AGGRAVATED FELONY - EFFECTIVE DATE - CONVICTIONS OCCURRING PRIOR TO NOVEMBER 18, 1988, DO NOT TRIGGER DEPORTATION GROUND
Ledezma-Garcia v. Holder, 599 F.3d 1055 (9th Cir. Mar. 22, 2010) (although the "aggravated felony" definition applies regardless of the date of conviction, an aggravated felony conviction occurring prior to November 18, 1988 does not trigger deportability under INA 237(a)(2)(A)(iii), 8 U.S.C. 1227(a)(2)(A)(iii)), overruling Matter of Lettman, 22 I. & N. Dec. 365 (BIA 1998) (en banc).
AGGRAVATED FELONY - EFFECTIVE DATE - ILLEGAL REENTRY - SENTENCE - AGGRAVATED FELONY CONVICTIONS TRIGGER SENTENCE ENHANCEMENT REGARDLESS OF DATE OF CONVICTION
United States v. Olmos-Esparza, 484 F.3d 1111 (9th Cir. April 24, 2007) (district court did not err by considering convictions from 1972 and 1976 in calculating illegal reentry sentencing enhancements under USSG 2L1.2), (USSG 2L1.2 contains no time limitation on the age of convictions for purposes of calculating sentencing enhancements); accord, United States v.
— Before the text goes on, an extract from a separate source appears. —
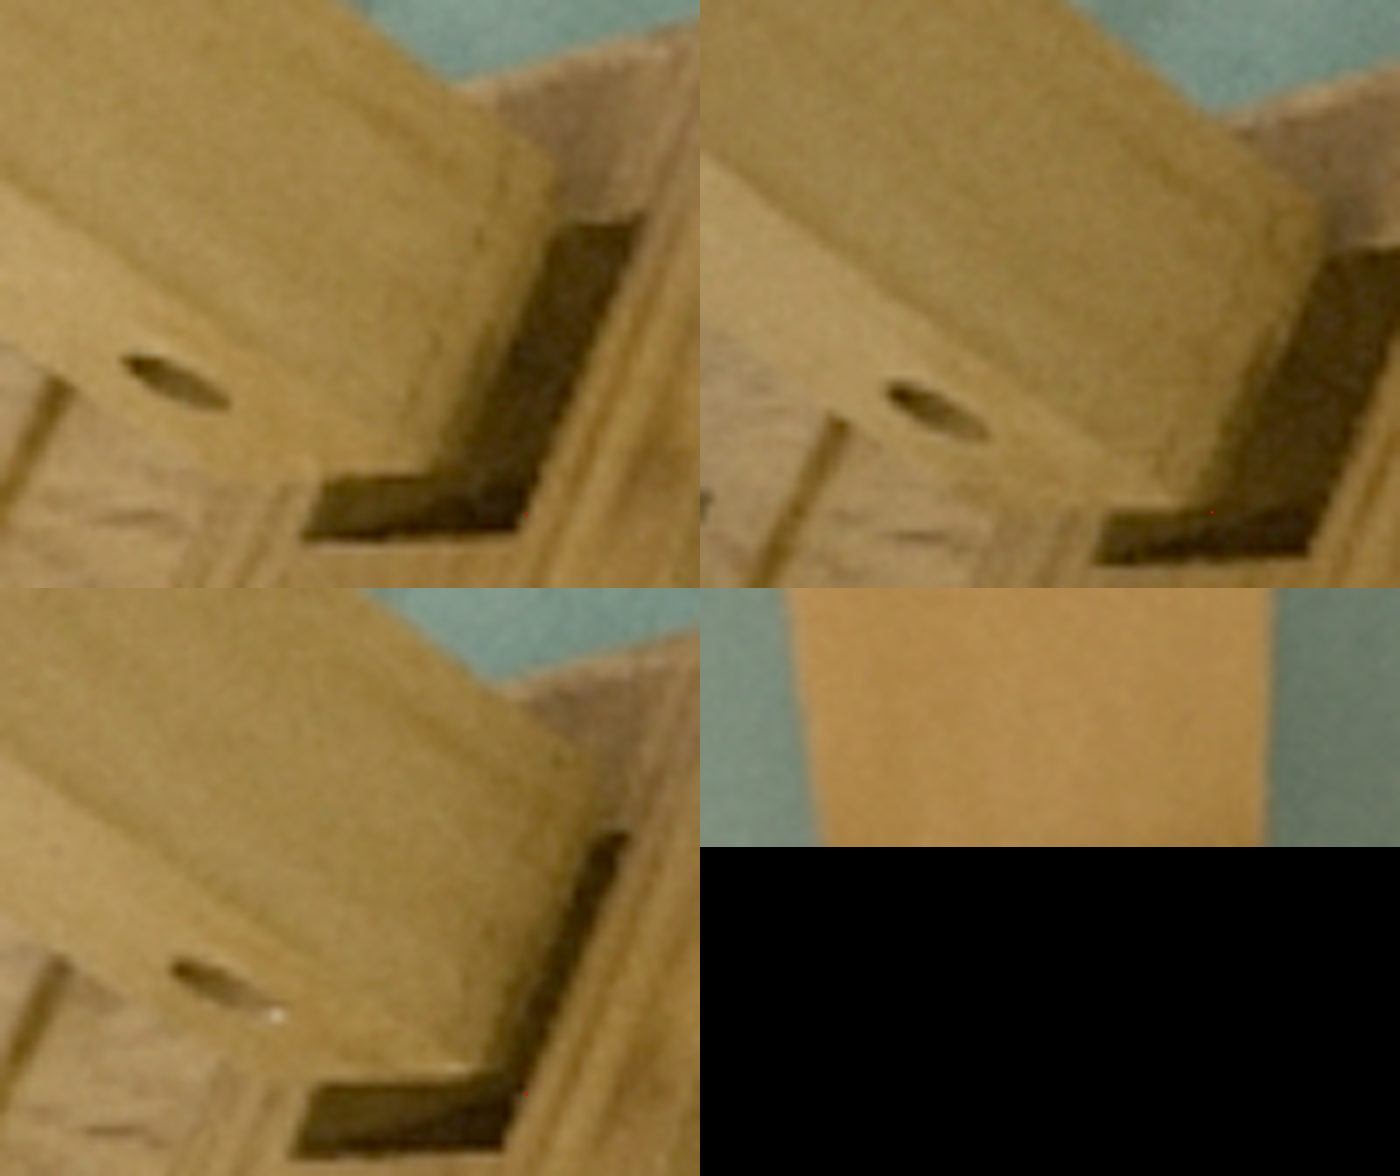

Torres-Duenas, 461 F.3d 1178, 1181-82 (10th Cir.2006), petition for cert. filed November 22, 2006 (No. 06-7990); United States v. Camacho-Ibarquen, 410 F.3d 1307, 1312-13 (11th Cir.), cert. denied, 126 S.Ct. 457 (2005).
AGGRAVATED FELONY - RETROACTIVITY
Although the Ninth Circuit held that only convictions after November 18, 1988, the effective date of the ADAA, could be considered aggravated felonies, see Ayala-Chavez v. INS, 945 F.2d 288 (9th Cir.1991), Congress effectively overruled that decision when it passed the Miscellaneous and Technical Immigration and Naturalization Amendments of 1991, Pub.L. No. 102-232 (December 12, 1991) amending the Immigration Act of 1990, Pub.L. No. 101-649 (November 29, 1990). These Amendments provided, among other things, that convictions before 1988 could also qualify as aggravated felonies. 105 Stat. at 1752, 306(a)(13). These Amendments are effective as though they were part of the 1990 Immigration Act. Pub.L. No. 102-232, 105 Stat. at 1759, 310.